There is not much left of the American economy that is invulnerable to pressures from trade. Even large parts of the 70 percent of our economy that is in non-traded sectors are inexorably becoming tradable due to off-shoring, and workers displaced from tradable sectors are driving down wages in non-tradable sectors. The remaining sheltered occupations are these:

  1. Jobs that must be performed in person, such as policing, cooking, bagging groceries, teaching school, being a criminal, etc.
  2. Jobs, like construction, performed on physical objects too large or heavy to be shipped from abroad.
  3. Jobs performed on or relative to objects fixed in place: agriculture, mining, and transportation.
  4. Jobs where America enjoys significant technological superiority tied to oligopoly industries or specialized local labor pools, a shrinking category.
  5. Jobs, like law or advertising, which depend on uniquely American knowledge.

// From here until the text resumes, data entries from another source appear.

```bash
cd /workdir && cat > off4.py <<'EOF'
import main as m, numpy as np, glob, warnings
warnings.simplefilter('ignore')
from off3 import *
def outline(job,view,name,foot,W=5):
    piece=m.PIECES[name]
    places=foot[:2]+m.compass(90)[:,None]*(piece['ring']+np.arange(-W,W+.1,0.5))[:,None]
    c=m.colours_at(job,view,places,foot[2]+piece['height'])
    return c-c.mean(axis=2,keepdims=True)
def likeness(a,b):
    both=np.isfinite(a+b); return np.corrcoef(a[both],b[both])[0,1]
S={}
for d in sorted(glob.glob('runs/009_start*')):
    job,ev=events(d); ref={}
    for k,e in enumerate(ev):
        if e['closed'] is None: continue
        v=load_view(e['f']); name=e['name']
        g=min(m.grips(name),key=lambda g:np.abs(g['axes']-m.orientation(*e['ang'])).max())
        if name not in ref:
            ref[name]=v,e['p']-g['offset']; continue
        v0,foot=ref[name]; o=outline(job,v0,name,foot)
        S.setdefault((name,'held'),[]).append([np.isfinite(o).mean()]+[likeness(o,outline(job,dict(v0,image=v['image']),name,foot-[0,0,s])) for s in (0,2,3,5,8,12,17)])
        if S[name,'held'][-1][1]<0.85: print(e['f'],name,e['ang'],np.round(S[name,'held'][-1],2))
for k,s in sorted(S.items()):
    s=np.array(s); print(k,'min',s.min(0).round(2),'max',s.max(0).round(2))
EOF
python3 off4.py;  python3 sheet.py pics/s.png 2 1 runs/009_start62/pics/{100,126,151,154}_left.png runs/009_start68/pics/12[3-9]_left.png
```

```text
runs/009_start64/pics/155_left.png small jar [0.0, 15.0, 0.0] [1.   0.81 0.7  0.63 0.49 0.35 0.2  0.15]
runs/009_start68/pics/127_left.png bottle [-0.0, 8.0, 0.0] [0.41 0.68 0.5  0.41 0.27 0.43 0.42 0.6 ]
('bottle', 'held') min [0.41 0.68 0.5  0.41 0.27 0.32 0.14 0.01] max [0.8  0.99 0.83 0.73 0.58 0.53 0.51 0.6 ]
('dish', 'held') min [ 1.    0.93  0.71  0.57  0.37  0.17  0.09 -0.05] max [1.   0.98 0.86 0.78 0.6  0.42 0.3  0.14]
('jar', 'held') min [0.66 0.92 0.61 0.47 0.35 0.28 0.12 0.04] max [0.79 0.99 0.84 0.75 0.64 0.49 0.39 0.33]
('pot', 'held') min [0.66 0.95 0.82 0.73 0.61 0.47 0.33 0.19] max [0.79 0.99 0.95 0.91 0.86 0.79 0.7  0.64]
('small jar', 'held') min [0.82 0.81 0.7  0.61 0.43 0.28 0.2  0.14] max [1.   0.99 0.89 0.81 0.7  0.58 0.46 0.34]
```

But even this is breaking down as law firms, for example, start to offshore work.
  6. Jobs dependent upon sovereign power, such as the military. But given our use of “civilian security contractors” in our wars, this can be nibbled away at in surprising ways.

The trouble is, these categories are not enough. In particular, they don’t add up to enough high-wage jobs because most (not all) of these jobs are relatively low paid. So our beggar-my-neighbor coalition starts to fall apart.

I think the beggar-my-neighbor coalition died in the snows of New Hampshire.

Ian Fletcher was Senior Economist of the Coalition for a Prosperous America, a nationwide grass-roots organization dedicated to fixing America’s trade policies and comprising representatives from business, agriculture, and labor. He was previously Research Fellow at the U.S. Business and Industry Council, a Washington think tank founded in 1933 and before that, an economist in private practice serving mainly hedge funds and private equity firms. Educated at Columbia University and the University of Chicago, he lives in San Francisco. He is the author of Free Trade Doesn’t Work: What Should Replace It and Why.